FSGS-CT compared the efficacy of a 12-month course of CSA to a combination of oral pulse dexamethasone and MMF in children and adults with steroid-resistant primary FSGS. Of the 192 patients enrolled, 138 were randomized to CSA (72) or to MMF/dexamethasone (66). The primary analysis compared the levels of an ordinal variable measuring remission during the first year. The odds ratio (0.59) for achieving at least a partial remission with MMF/dexamethasone compared to CSA was not significant.
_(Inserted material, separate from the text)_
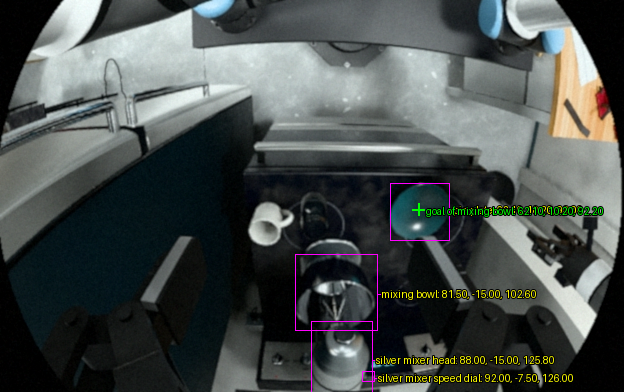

Partial or complete remission was achieved in 22 MMF/dexamethasone- and 33 CSA-treated patients at 12 months. The main secondary outcome, preservation of remission for 26 weeks following cessation of treatment, was not significantly different between these two therapies. During the entire 78 weeks of study, 8 patients treated with CSA and 7 with MMF/dexamethasone died or developed kidney failure. Thus, this study did not find a difference in rates of proteinuria remission following 12 months of CSA compared to MMF/dexamethasone in patients with steroid-resistant FSGS. However, the small sample size might have prevented detection of a moderate treatment effect.